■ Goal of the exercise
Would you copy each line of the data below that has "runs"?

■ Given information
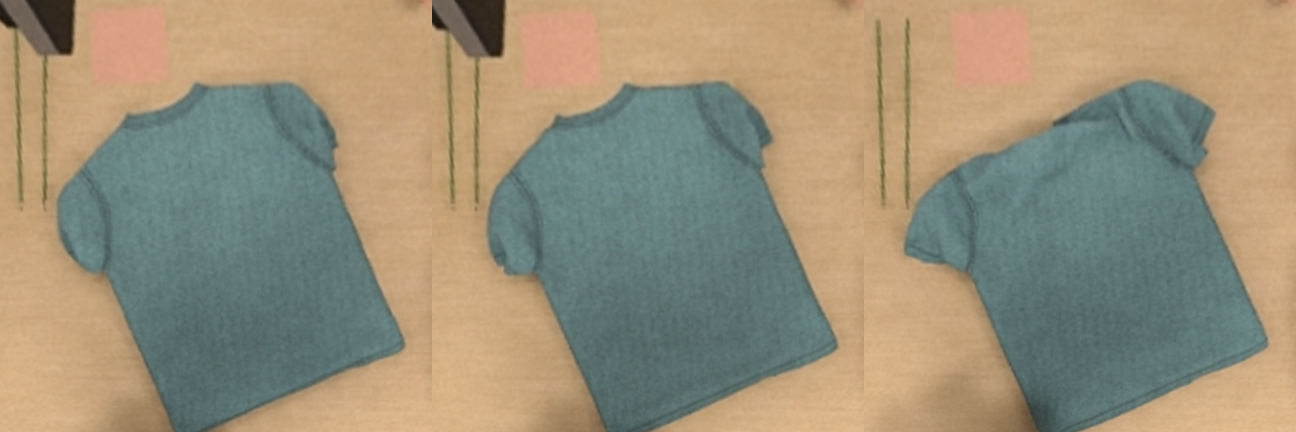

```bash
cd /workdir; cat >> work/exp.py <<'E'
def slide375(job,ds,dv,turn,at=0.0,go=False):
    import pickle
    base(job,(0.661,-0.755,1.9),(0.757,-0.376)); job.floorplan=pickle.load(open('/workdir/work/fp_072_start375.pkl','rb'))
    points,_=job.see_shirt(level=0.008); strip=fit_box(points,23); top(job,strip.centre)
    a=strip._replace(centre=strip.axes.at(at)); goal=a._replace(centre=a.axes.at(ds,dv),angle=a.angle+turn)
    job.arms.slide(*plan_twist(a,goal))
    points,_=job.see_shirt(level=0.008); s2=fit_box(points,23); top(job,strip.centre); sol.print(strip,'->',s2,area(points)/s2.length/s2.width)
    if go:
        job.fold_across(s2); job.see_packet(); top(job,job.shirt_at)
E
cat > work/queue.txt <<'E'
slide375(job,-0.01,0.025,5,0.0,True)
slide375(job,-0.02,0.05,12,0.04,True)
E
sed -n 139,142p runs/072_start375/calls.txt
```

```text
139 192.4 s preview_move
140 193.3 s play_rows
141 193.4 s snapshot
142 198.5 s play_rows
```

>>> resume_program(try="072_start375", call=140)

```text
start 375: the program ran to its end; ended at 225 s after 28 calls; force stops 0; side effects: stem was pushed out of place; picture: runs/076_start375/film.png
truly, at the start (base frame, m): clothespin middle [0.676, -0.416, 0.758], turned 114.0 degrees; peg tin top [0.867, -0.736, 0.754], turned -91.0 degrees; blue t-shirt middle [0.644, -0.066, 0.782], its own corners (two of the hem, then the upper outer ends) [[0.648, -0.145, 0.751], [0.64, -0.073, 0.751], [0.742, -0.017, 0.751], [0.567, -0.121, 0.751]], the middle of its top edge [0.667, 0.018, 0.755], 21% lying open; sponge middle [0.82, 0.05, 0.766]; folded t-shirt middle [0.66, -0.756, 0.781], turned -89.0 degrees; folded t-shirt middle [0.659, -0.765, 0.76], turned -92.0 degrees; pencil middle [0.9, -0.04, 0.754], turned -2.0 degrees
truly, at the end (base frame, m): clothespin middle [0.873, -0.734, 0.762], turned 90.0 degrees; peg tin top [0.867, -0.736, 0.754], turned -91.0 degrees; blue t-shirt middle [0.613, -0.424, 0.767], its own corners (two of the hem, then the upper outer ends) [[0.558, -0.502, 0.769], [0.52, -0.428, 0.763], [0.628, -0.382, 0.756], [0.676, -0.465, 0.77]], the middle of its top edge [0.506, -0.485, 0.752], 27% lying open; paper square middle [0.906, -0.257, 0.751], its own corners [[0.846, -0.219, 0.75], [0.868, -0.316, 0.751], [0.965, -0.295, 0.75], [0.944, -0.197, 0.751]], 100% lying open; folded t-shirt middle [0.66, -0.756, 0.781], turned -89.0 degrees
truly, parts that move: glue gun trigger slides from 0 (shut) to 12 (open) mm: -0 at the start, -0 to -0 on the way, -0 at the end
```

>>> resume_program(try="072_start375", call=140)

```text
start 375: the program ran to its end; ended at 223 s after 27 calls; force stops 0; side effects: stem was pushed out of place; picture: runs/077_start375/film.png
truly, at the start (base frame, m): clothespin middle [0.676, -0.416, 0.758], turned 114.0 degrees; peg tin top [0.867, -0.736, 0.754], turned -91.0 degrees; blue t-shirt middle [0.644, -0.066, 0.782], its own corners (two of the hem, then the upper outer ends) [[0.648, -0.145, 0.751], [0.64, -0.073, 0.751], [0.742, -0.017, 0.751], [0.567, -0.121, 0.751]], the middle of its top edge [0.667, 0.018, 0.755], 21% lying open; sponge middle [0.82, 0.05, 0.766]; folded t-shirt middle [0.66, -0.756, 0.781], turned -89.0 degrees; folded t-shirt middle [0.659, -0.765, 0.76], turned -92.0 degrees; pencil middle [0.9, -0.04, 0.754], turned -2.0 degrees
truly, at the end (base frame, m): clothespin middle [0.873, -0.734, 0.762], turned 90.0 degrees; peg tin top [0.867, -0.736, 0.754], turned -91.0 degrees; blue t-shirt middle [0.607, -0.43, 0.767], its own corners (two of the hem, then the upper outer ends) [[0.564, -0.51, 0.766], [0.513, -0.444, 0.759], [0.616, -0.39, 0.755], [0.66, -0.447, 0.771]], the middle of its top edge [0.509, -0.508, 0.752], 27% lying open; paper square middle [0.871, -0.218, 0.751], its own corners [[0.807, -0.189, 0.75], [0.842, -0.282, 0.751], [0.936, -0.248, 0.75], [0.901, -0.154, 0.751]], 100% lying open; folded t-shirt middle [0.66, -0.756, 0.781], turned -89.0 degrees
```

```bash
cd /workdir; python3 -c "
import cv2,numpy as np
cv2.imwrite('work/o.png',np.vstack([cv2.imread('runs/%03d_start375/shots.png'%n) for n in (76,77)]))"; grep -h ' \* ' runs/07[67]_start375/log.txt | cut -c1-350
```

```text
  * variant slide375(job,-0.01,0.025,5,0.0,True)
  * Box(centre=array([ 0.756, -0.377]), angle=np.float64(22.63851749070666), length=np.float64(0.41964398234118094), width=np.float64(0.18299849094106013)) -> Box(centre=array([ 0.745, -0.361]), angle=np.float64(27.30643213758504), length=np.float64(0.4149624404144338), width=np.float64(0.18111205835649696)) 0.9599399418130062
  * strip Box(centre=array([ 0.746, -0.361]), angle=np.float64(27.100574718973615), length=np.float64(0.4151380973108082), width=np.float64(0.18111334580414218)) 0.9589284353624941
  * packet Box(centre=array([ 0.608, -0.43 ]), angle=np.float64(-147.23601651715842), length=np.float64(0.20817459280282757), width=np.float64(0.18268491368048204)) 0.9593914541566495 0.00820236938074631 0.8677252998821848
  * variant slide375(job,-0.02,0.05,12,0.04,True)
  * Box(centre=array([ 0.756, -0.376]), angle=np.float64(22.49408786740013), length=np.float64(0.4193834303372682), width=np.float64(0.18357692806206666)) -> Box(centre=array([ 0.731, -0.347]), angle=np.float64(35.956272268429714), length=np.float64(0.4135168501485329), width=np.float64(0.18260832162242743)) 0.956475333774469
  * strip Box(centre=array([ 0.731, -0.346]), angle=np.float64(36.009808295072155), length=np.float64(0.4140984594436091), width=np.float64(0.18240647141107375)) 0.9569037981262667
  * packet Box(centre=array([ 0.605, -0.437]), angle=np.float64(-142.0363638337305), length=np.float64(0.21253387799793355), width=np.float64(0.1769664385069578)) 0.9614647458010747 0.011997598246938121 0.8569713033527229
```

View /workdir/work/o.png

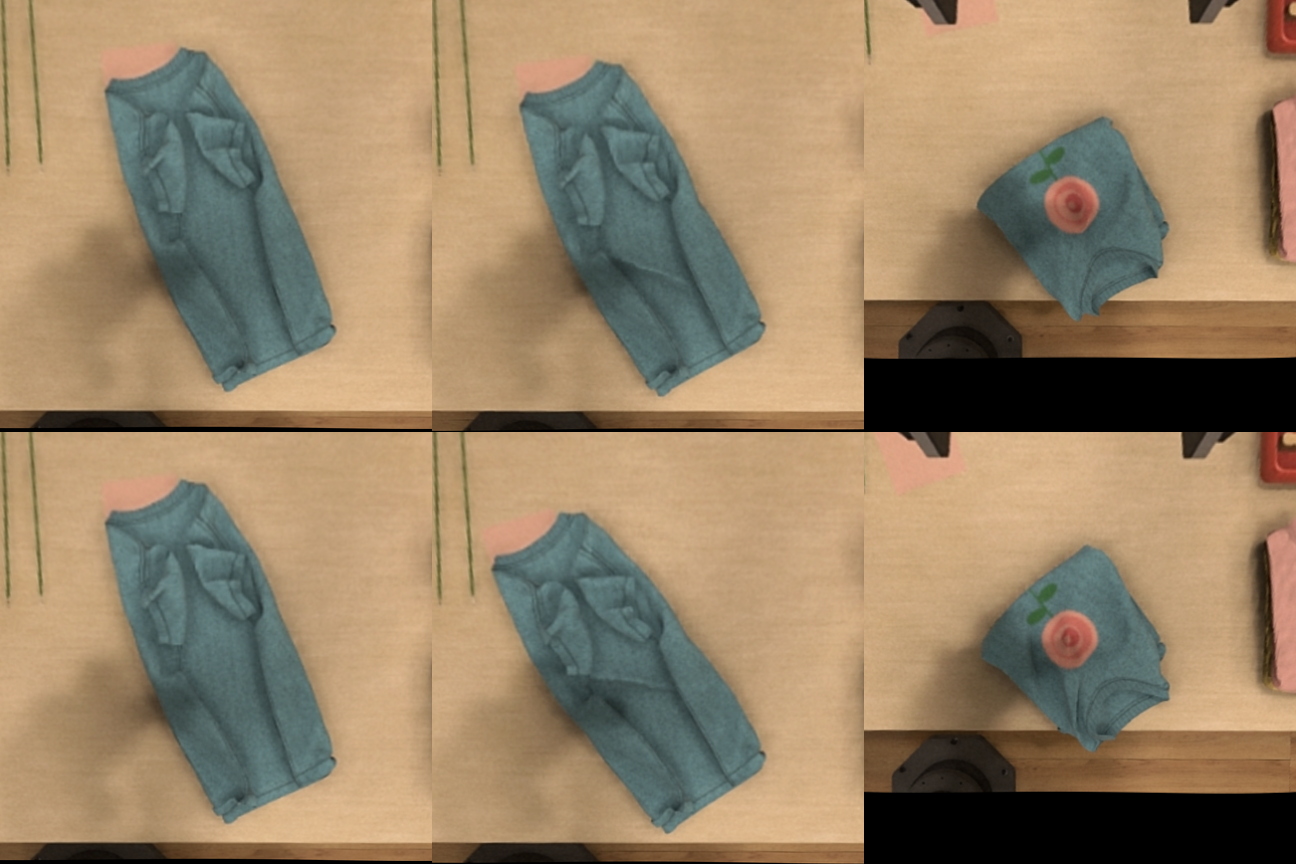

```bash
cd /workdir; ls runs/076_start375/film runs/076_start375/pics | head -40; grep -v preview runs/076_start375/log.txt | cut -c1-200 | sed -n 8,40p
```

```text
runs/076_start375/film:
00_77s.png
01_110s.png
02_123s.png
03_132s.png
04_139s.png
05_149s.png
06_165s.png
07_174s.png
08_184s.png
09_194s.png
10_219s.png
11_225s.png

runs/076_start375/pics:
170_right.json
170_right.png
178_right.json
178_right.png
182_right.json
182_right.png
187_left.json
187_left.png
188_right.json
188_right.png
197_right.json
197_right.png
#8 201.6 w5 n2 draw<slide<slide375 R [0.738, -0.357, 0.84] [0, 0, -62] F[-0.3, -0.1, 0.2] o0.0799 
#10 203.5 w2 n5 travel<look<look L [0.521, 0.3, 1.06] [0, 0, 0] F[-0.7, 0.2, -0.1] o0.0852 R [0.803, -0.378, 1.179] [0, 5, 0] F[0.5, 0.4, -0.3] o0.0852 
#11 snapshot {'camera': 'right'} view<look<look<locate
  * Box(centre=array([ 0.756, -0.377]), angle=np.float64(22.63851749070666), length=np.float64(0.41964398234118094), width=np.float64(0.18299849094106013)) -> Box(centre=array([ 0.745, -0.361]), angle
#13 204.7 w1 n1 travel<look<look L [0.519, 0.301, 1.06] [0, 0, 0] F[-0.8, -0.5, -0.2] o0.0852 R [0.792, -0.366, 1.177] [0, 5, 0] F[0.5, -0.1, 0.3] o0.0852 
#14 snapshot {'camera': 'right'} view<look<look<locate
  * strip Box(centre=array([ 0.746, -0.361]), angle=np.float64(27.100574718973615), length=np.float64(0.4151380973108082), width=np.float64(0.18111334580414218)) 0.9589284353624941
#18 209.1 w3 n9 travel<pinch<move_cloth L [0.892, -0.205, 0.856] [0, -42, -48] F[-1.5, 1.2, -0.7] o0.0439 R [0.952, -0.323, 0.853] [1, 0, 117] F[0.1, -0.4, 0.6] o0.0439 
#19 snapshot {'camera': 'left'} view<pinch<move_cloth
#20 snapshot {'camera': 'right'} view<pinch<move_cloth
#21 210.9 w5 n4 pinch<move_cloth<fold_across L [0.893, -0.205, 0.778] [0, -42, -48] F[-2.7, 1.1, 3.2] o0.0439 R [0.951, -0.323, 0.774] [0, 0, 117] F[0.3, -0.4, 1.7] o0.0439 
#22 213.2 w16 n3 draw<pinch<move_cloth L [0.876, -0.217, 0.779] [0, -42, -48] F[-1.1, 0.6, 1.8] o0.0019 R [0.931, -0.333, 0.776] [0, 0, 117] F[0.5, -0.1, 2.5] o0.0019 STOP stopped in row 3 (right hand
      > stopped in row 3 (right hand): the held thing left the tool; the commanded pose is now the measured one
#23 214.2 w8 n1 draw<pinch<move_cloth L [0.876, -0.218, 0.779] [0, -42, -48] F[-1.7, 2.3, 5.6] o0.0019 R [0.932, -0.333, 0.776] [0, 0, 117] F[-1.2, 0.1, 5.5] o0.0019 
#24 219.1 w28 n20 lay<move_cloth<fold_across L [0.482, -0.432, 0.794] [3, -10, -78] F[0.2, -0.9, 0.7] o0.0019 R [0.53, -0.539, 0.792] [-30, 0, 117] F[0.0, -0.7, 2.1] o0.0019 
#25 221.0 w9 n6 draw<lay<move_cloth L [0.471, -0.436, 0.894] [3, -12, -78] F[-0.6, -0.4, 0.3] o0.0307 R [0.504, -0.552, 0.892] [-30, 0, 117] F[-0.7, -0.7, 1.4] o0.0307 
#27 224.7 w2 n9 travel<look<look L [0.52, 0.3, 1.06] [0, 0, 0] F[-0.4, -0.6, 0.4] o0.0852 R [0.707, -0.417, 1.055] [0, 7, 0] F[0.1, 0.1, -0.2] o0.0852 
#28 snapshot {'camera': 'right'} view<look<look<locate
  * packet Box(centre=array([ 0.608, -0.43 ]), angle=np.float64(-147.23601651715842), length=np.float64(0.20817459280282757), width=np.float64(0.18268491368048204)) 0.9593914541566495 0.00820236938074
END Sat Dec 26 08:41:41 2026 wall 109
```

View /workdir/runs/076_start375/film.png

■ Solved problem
sed -n 139,142p runs/072_start375/calls.txt
start 375: the program ran to its end; ended at 225 s after 28 calls; force stops 0; side effects: stem was pushed out of place; picture: runs/076_start375/film.png
start 375: the program ran to its end; ended at 223 s after 27 calls; force stops 0; side effects: stem was pushed out of place; picture: runs/077_start375/film.png
cv2.imwrite('work/o.png',np.vstack([cv2.imread('runs/%03d_start375/shots.png'%n) for n in (76,77)]))"; grep -h ' \* ' runs/07[67]_start375/log.txt | cut -c1-350
cd /workdir; ls runs/076_start375/film runs/076_start375/pics | head -40; grep -v preview runs/076_start375/log.txt | cut -c1-200 | sed -n 8,40p
runs/076_start375/film:
runs/076_start375/pics:
View /workdir/runs/076_start375/film.png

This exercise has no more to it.